Going through with it means… Goddess. It means standing up in front of my friends and neighbors and admitting that I’ve failed, again and again and again. It means asking for help. From Ricci and the other business owners getting shafted. From everyone else who cares about the Bay as much as I do. From Olivy, too; she’s the one who found all the dirt on Brandt, so I want her at my side when I blow his ass out of the water.
I tremble just to think about it. And part of me—a very loud, very persuasive part—is telling me to run upstairs, queue up a new season of Charmed, and forget all about this taking-a-stand nonsense.
But I can’t just sack out on the couch and hope for the best anymore.
I will not let Brandt Remington the Third and the other members of Club Douche Bro carve this town into pieces and destroy its very soul.
“Ricci? I’ve got an idea.”
“I’m listening.”
“Can you get a hold of Mavis and Paul? And anyone else who’s had a run-in with Nathan or anyone at Remington Capital, and meet me at the town hall in an hour?”
“Sure thing,” Ricci says. “Should we bring anything?”

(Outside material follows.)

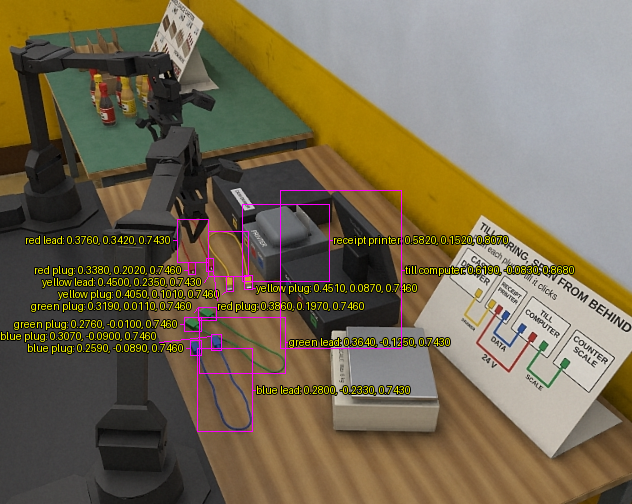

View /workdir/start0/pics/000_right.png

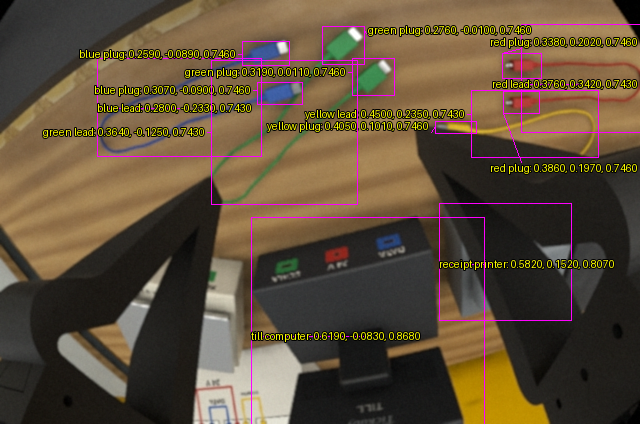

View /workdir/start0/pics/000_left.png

“Yes. Your ass-kicking boots.” I sweep the files back into the folder. “I’m going to expose these bastards for the lying, conniving assholes they are. And I’d love to have a few allies on my side.”
“You already know I’m in. And Violet?” Ricci laughs, rich and warm, and something in my chest loosens up, just enough to let a little hope in. “I’m pretty sure this is the start of a beautiful new friendship.”